Single by Francesca Michielin and Fedez

from the album Feat (Fuori dagli spazi)
- Released: 3 March 2021
- Genre: Pop
- Length: 3:43
- Label: RCA
- Songwriters: Francesca Michielin; Federico Lucia; Jacopo D'Amico; Alessandro Raina; Alessandro Mahmoud; Davide Simonetta;
- Producer: d.whale

Francesca Michielin singles chronology
| "Cattive stelle" (2021) | "Chiamami per nome" (2021) | "Cinema" (2021) |

Fedez singles chronology
| "Bella storia" (2020) | "Chiamami per nome" (2021) | "Mille" (2021) |

= Chiamami per nome =

"Chiamami per nome" ("Call me by my name") is a song co-written and recorded by Italian singer Francesca Michielin and Italian rapper Fedez. It was released by RCA Records on 3 March 2021 as the second single from the reissue of Michielin's fourth studio album Feat (stato di natura).

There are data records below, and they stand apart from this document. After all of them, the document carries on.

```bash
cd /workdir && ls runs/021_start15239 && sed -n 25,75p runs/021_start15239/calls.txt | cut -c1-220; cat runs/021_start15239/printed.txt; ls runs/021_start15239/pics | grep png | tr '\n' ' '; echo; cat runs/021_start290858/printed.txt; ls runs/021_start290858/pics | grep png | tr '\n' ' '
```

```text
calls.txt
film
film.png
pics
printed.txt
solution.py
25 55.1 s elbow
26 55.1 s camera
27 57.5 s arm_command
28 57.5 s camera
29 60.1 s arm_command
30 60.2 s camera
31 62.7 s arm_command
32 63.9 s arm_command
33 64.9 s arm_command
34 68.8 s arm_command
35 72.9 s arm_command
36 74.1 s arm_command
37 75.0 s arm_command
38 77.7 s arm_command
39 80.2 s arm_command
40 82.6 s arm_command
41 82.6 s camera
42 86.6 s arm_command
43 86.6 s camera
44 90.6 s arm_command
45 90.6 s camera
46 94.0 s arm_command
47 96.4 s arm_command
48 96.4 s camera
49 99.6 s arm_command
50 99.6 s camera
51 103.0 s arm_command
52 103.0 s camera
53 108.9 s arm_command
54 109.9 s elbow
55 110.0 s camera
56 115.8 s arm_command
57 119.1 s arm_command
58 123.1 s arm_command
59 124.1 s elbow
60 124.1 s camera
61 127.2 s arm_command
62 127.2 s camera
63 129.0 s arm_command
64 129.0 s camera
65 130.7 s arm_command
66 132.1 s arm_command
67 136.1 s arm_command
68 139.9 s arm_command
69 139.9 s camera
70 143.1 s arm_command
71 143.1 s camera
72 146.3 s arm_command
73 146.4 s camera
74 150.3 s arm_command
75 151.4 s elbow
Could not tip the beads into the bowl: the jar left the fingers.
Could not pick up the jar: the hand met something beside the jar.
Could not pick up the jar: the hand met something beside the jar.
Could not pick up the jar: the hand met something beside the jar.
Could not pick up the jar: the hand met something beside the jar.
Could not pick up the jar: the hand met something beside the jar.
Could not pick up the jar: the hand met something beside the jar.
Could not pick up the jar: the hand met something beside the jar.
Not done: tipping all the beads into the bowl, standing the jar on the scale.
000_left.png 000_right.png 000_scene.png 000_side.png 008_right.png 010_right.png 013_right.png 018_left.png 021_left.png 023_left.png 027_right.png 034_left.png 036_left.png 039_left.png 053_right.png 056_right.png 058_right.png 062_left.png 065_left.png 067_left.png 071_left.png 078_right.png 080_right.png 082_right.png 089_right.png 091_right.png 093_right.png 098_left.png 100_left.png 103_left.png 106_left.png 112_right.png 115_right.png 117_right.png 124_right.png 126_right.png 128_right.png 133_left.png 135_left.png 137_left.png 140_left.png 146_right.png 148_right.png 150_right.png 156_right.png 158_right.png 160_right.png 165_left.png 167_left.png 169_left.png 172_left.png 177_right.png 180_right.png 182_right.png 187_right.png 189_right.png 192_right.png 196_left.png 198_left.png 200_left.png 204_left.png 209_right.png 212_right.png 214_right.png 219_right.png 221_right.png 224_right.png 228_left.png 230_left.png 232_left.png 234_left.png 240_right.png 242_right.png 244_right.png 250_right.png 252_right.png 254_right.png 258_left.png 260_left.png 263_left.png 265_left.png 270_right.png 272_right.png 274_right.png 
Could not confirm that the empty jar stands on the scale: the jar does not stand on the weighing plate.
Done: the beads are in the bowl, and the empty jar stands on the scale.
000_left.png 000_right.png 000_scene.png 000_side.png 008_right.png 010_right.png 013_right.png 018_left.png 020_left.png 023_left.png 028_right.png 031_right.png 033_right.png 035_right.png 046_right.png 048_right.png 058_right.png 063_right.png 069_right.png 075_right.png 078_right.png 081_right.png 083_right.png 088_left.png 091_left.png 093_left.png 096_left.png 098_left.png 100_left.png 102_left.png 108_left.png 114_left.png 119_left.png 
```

The song was written by the two artists with co-writing contribution by Dargen D'Amico, Alessandro Raina and Mahmood and produced by Davide Simonetta. It competed during the 71st Sanremo Music Festival, placing second at the final rank. On 5 March 2021, two days after the song was released, "Chiamami per nome" debuted at number 2 on the Italian FIMI Singles Chart, before reaching the top of the chart the following week.

==Background==
Francesca Michielin and Fedez previously recorded two songs together, "Cigno nero" in 2013 and "Magnifico" in 2014, achieving commercial success and collecting a total of eight platinum records in Italy. In spring 2020, during the COVID-19 lockdown in Italy, Fedez invited Michielin to join him during an Instagram Direct for a live performance. Following the performance, they developed the idea to collaborate for a third time.
The song was originally written by Michielin and Fedez, and later reworked by Mahmood, Dargen D'Amico, Davide Simonetta and Alessandro Raina.
"Chiamami per nome" is also the second collaboration between Michielin and Mahmood after "Cheyenne".
Michielin described "Chiamami per nome" as "a lovesong imbued with hope, dreams and anger".
Fedez also considered it as a departure from their previous works together, with a less-classic structure, "a stylistic upgrade, a pop song with urban shades". Unlike "Magnifico" and "Cigno nero", "Chiamami per nome" also features singing contributions by Fedez, who only rapped in the previous songs with Michielin.

Michielin explained the title refers to "the moments in which, during difficult times, people only want to be called by their own name".

==Music video==
The music video for the song was released on YouTube on 3 March 2021. Based on an idea by Michielin and Fedez, the video shows them performing the song in different theatres in Milan, such as the Teatro degli Arcimboldi, the Teatro Menotti, the Teatro Gerolamo and the Teatro alla Scala. Show business workers also appear on the video, while setting the stage for a concert without any audience except for themselves. The video aims at highlighting the crisis of the live-music business generated by the COVID-19 pandemic in Italy.
The video was directed by Antonio Usbergo and Nicolò Celaia.

==Charts==

Chart performance for "Chiamami per nome"
| Chart (2021) | Peak position |
|---|---|
| Global Excl. U.S. (Billboard) | 100 |
| Italy (FIMI) | 1 |
| San Marino (SMRRTV Top 50) | 7 |
| Switzerland (Schweizer Hitparade) | 19 |

=== Year-end charts ===

| Chart (2021) | Position |
|---|---|
| Italy (FIMI) | 26 |

==Certifications==

| Region | Certification | Certified units/sales |
| Italy (FIMI) | 3× Platinum | 210,000^{‡} |
^{‡} Sales+streaming figures based on certification alone.